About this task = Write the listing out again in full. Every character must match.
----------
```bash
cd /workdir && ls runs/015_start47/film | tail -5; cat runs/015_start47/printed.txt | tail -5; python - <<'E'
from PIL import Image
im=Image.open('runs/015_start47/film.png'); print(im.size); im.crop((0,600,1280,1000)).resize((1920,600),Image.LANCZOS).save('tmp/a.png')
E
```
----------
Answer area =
```bash
cd /workdir && ls runs/015_start47/film | tail -5; cat runs/015_start47/printed.txt | tail -5; python - <<'E'
from PIL import Image
im=Image.open('runs/015_start47/film.png'); print(im.size); im.crop((0,600,1280,1000)).resize((1920,600),Image.LANCZOS).save('tmp/a.png')
E
```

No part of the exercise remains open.